В этом же году, 6 мая 1824 года, Национальная медицинская академия открыла свое первое заседание. Декретом от 3 декабря 1824 года секретарем академии был назначен профессор психиатрии Паризе[62], написавший «Историю членов Медицинской академии» (1850). Это было сделано, несмотря на указ от 20 декабря 1820 года, предоставлявший самой академии право избирать секретаря. Дух Месмера продолжает будоражить умы. Прошло уже десять лет, как прах основоположника психотерапии Месмера упокоился в мире, а Национальная медицинская академия начиная с 1825 года вынуждена время от времени возвращаться к рассмотрению его детища — животного магнетизма. Первое настоятельное требование в виде письменного запроса было получено от члена Парижского медицинского факультета, д-ра Поля Фуассака, в котором он извещал: «В течение двух лет я ежедневно произвожу магнетические опыты и пришел к убеждению, что врачебный мир не должен больше игнорировать это великое открытие. Мои сомнамбулы обладают способностью с помощью одного прикосновения диагностировать болезни лучше самого Гиппократа. Я открыто объявляю себя сторонником магнетизма и желаю, чтобы Национальная медицинская академия проверила истину моих слов и убедилась в существовании у них удивительных способностей» (Foissac, 1925). Это письмо огласили на заседании 11 октября 1825 года. Содержавшийся в письме призыв вызвал протест большинства членов академии. Профессор Ренодин выразил мнение многих участников заседания, когда сказал: «Зачем нужна комиссия, магнетизм давно похоронен». «Нет, не похоронен, если вокруг только и разговоров, что о нем, — заявили другие. — Нужно раз и навсегда разобраться с ним». Поскольку голоса разделились, президент Национальной медицинской академии, г-н Дубль[63], предложил: «Так как академия не готова к предложению такого рода, то не следует ли избрать комиссию, чтобы она подготовила вопрос к обсуждению: стоит ли академии вообще разбираться с магнетизмом?» Предложение в целом было одобрено, и в комиссию вошли: Аделон[64], Паризе, Марк и Ренодин и другие. Поскольку последний заявил, что этот вопрос не достоин внимания академии, его заменили на Бурде де ла Мулье[65]. Хотя в ученом мире считается аксиомой, что научные вопросы не решаются голосованием, здесь этот принцип был нарушен.

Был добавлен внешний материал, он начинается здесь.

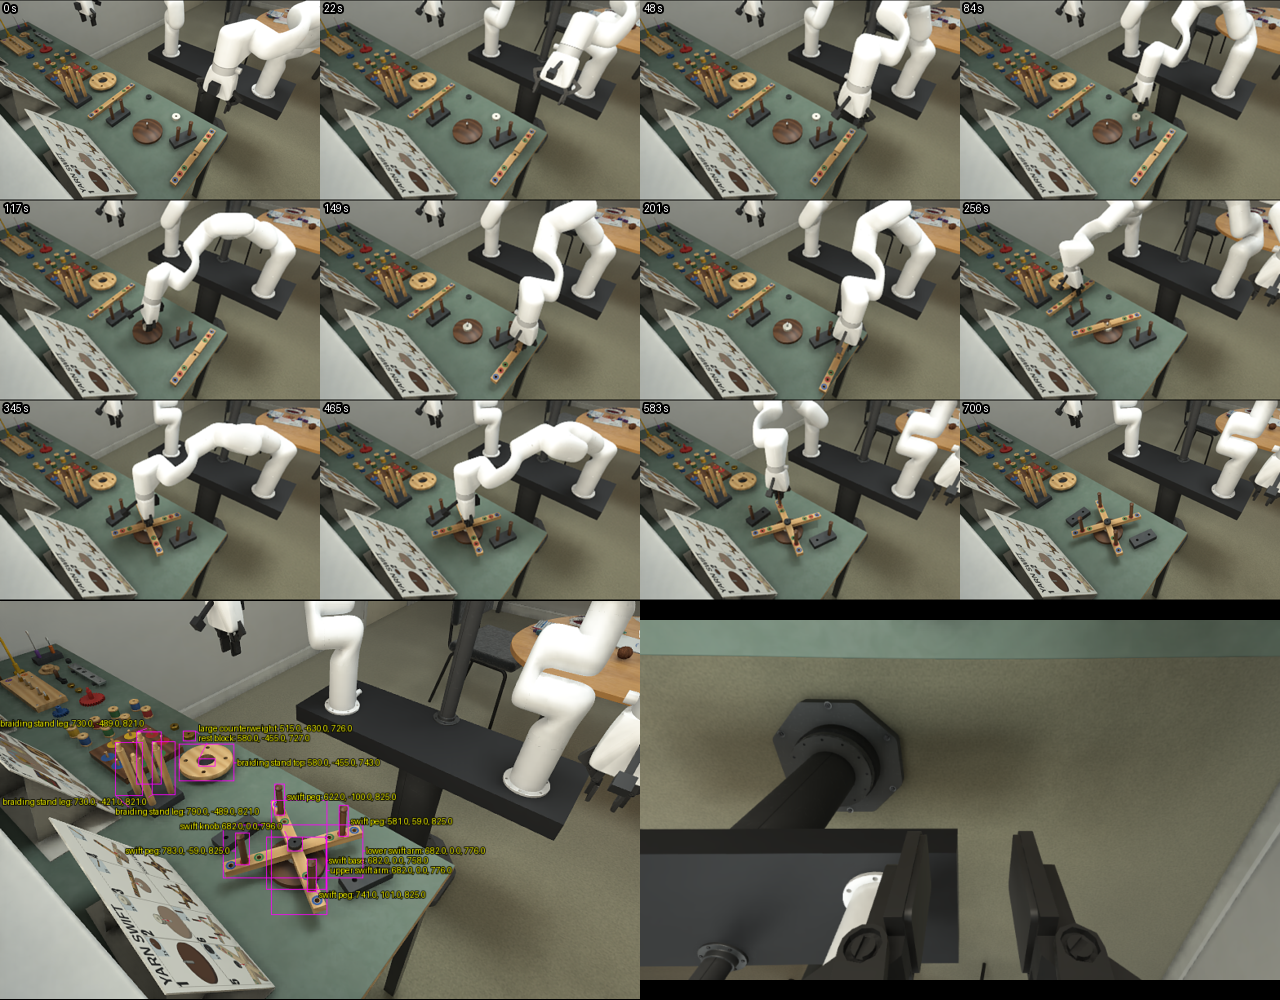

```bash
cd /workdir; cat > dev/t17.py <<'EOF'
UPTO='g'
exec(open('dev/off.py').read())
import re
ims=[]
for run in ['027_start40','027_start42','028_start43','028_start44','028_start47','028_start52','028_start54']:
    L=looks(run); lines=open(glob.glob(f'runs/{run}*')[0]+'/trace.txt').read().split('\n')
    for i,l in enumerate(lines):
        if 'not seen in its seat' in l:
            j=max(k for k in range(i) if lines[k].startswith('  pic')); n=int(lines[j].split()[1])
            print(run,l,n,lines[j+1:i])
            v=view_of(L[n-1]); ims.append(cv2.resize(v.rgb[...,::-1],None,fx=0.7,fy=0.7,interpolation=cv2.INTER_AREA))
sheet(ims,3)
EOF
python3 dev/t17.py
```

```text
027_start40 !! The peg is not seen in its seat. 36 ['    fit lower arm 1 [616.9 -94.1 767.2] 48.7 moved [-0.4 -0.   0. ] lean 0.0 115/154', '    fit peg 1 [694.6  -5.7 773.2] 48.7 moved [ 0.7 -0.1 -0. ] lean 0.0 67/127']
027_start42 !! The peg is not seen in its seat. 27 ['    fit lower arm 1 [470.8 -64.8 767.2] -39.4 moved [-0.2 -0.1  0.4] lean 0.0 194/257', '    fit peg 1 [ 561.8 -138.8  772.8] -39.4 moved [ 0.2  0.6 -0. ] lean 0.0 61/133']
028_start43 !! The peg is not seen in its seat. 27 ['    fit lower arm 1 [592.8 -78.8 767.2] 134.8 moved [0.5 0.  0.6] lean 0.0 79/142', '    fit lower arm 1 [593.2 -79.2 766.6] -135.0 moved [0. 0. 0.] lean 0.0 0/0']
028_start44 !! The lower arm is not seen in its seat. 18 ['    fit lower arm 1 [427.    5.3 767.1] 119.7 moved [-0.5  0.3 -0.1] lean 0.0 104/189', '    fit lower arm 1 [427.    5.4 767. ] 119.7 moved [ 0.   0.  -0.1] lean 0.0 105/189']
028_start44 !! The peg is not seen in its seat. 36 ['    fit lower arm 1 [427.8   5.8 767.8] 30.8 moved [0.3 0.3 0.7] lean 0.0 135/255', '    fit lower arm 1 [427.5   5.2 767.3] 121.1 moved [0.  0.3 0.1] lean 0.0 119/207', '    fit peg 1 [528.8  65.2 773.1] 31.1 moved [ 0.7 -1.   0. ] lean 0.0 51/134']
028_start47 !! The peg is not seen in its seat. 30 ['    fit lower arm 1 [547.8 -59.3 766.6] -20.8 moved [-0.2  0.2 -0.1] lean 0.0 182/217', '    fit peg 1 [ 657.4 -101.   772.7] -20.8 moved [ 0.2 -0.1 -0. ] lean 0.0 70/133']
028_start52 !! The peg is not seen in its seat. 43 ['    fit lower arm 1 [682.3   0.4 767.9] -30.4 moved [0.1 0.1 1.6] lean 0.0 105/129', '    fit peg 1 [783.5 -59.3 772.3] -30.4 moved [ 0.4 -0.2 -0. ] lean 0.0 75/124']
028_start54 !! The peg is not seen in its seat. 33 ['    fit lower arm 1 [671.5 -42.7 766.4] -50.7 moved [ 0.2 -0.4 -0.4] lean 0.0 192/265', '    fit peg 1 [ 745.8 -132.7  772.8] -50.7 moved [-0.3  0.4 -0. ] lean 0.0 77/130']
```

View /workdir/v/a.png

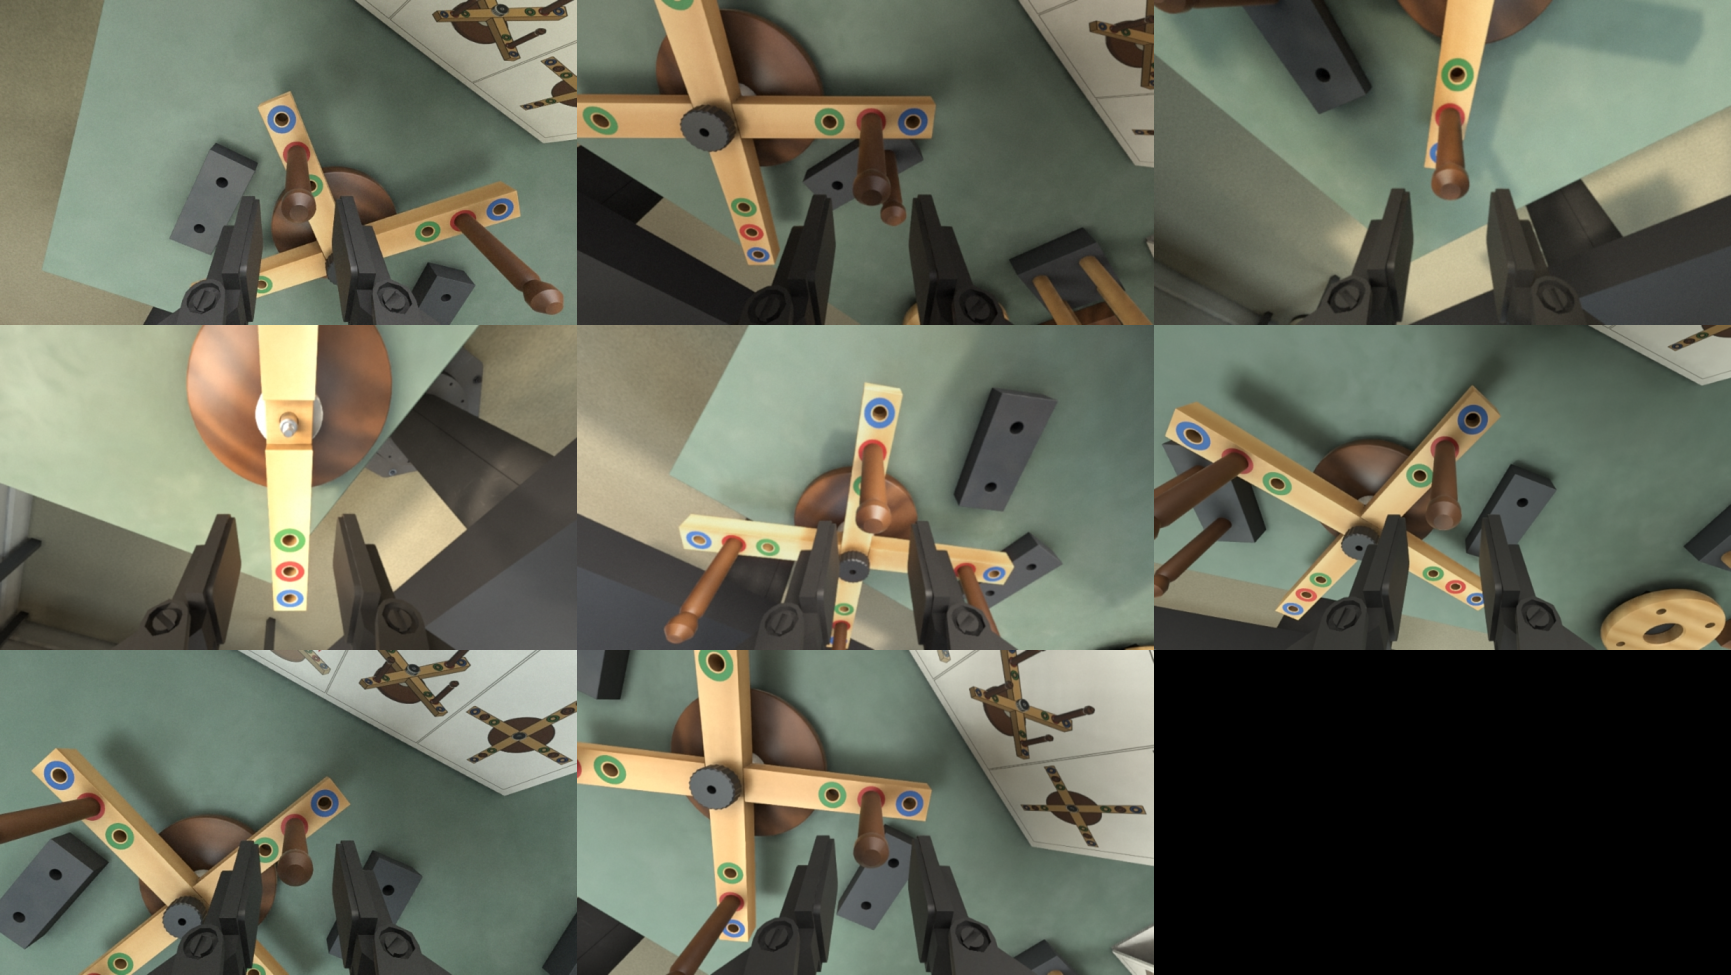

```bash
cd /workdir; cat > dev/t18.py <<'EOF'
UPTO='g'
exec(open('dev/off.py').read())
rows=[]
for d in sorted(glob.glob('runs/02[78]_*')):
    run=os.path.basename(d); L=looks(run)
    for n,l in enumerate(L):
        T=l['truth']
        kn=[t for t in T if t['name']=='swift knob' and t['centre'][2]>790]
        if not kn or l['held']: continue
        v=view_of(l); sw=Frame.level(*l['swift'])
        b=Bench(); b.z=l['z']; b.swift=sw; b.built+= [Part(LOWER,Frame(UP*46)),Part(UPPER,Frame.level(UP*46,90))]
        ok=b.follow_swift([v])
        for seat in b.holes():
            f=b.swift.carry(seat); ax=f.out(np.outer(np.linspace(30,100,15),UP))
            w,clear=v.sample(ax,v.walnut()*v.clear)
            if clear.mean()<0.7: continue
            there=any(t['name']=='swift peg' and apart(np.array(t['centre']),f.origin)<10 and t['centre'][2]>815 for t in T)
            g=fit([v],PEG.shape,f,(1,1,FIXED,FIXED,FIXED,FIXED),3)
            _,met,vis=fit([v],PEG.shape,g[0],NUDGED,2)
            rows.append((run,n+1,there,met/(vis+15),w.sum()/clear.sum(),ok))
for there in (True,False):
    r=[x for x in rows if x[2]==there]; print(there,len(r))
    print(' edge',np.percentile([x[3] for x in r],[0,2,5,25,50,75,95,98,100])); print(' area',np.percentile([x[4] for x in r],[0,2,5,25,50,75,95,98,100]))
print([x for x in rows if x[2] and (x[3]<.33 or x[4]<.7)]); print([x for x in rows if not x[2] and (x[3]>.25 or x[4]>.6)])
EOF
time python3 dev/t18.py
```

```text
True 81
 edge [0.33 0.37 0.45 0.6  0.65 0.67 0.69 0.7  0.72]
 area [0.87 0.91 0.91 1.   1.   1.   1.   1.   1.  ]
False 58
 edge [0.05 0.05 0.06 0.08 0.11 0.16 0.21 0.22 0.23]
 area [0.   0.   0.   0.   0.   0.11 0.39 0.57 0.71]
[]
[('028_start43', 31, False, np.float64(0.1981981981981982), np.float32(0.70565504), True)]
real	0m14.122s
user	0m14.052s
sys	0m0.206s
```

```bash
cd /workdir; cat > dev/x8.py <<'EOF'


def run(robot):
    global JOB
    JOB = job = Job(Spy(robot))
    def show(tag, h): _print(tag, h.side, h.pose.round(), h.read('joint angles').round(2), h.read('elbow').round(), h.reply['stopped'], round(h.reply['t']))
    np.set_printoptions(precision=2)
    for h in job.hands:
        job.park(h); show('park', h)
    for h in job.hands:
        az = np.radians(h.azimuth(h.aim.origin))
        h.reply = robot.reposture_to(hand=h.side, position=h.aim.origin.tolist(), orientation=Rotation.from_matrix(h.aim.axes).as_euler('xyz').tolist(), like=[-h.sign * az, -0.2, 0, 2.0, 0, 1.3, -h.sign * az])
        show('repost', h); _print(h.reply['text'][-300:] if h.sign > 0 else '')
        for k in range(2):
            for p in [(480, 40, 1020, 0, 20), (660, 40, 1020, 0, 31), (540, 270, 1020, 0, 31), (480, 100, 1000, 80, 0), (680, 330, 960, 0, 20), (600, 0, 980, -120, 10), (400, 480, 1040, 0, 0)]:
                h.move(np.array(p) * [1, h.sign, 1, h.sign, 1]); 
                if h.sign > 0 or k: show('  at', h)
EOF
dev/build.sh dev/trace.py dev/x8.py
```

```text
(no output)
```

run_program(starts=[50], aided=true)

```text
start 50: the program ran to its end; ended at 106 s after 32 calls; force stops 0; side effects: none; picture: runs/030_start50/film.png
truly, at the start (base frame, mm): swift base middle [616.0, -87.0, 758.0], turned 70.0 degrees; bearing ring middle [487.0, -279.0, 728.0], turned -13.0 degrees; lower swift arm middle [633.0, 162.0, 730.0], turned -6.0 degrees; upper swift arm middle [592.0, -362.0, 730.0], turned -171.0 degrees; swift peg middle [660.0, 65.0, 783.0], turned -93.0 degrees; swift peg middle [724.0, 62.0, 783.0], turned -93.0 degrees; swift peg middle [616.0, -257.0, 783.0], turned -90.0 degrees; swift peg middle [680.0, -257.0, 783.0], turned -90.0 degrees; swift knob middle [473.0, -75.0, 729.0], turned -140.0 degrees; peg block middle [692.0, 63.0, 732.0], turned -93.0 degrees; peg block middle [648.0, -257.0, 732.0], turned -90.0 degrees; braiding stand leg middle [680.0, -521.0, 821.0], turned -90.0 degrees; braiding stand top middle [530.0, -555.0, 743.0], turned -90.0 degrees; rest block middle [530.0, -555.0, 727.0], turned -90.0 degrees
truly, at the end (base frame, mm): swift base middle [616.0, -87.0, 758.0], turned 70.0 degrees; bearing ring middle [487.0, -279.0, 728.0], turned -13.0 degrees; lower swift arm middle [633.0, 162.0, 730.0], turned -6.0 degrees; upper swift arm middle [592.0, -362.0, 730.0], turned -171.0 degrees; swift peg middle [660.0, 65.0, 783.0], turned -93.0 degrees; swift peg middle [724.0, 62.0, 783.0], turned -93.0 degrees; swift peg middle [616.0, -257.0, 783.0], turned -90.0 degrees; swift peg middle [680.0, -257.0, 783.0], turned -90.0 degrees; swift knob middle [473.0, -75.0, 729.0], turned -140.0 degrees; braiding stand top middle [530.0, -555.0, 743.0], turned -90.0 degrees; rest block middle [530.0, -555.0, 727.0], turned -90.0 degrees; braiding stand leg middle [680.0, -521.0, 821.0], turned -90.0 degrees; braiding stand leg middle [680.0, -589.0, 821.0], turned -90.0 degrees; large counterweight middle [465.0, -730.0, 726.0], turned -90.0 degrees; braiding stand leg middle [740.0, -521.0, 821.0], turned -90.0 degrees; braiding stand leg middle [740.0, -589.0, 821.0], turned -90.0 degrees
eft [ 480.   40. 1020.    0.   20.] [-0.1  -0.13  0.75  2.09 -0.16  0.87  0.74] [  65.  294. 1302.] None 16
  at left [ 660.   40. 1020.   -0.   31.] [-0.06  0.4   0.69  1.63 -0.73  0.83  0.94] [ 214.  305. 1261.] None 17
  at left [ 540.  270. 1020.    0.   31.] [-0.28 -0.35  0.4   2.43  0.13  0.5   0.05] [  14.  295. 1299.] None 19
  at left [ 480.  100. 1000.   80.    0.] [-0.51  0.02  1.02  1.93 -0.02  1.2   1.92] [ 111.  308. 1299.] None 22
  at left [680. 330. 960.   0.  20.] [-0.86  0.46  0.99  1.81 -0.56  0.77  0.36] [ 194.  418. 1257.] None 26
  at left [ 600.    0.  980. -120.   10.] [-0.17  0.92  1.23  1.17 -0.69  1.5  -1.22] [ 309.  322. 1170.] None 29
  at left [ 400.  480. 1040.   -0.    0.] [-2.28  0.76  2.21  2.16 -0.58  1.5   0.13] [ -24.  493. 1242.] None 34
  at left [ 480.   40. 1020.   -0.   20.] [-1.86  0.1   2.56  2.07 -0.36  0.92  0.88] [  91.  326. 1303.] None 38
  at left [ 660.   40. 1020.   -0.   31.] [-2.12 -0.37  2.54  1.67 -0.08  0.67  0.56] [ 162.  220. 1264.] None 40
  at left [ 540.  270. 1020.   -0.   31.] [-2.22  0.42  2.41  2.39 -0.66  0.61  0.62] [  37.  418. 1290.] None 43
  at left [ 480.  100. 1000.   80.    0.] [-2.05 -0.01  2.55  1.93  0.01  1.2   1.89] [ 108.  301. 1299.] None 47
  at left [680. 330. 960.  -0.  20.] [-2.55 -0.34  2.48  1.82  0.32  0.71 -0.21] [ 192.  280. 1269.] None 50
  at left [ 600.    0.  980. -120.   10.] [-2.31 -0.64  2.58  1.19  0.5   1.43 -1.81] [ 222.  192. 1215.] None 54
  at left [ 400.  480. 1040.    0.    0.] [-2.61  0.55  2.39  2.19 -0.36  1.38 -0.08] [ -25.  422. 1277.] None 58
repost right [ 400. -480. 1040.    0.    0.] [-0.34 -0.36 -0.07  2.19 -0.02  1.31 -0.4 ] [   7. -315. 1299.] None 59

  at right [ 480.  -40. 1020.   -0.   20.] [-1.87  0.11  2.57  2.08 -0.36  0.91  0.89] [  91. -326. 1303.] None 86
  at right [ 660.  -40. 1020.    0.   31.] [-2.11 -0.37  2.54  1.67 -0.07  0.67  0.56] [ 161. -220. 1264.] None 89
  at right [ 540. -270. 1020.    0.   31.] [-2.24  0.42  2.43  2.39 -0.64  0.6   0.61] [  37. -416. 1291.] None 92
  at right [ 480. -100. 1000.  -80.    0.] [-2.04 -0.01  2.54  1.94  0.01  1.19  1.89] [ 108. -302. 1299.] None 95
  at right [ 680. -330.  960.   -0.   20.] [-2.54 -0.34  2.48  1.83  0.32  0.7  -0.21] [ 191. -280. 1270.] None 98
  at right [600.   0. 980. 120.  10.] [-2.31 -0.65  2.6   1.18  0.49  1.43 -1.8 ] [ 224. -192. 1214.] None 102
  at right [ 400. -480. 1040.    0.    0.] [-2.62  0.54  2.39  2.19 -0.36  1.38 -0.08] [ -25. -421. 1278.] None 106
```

Два месяца спустя, 13 декабря 1825 года, комиссия постановила рассмотреть вопрос о животном магнетизме на общем собрании Национальной медицинской академии. Она мотивировала свое решение тем, что хотя академия в свое время осудила магнетизм, но в настоящее время он совершенно видоизменился и у него появилось много известных сторонников, в том числе и за границей. К примеру, в 1813 году во Франции вышел труд Жозефа Делёза «Критическая история животного магнетизма»[66]; в других странах Гуфеланд, Пассаван[67], Борке, фон Штофреген (лейб-медик российского императорского двора) и многие другие объявили себя приверженцами животного магнетизма. Произошли перемены. Уже миновали теологическая и метафизическая стадии прогресса, учил сен-симонист философ О. Конт, наступает век позитивных наук, точное знание сменяет общие рассуждения. Только наука спасет мир, вещал апологет Сен-Симона, революции — это бред, тормоз, кровь. А технический прогресс действительно набирал силу. Вот, например, Англия. Семь лет назад в Клайде поплыл первый железный корабль, ныне по рельсам побежал паровоз Стефенсона, вот уже 20 лет по всему миру стучали Жаккардовы станки. Мир менялся на глазах, ускорение не коснулось разве что академии. Решение комиссии возвратиться к вопросу животного магнетизма вызвало недоумение у многих членов Национальной медицинской академии. Приведем стенограмму этой дискуссии, поскольку она представляет собой как научный, так и исторический интерес. Особо обращаем внимание на тот факт, что принявшие участие в дискуссии врачи являлись не только цветом французской медицины, но и мировой медицинской элитой.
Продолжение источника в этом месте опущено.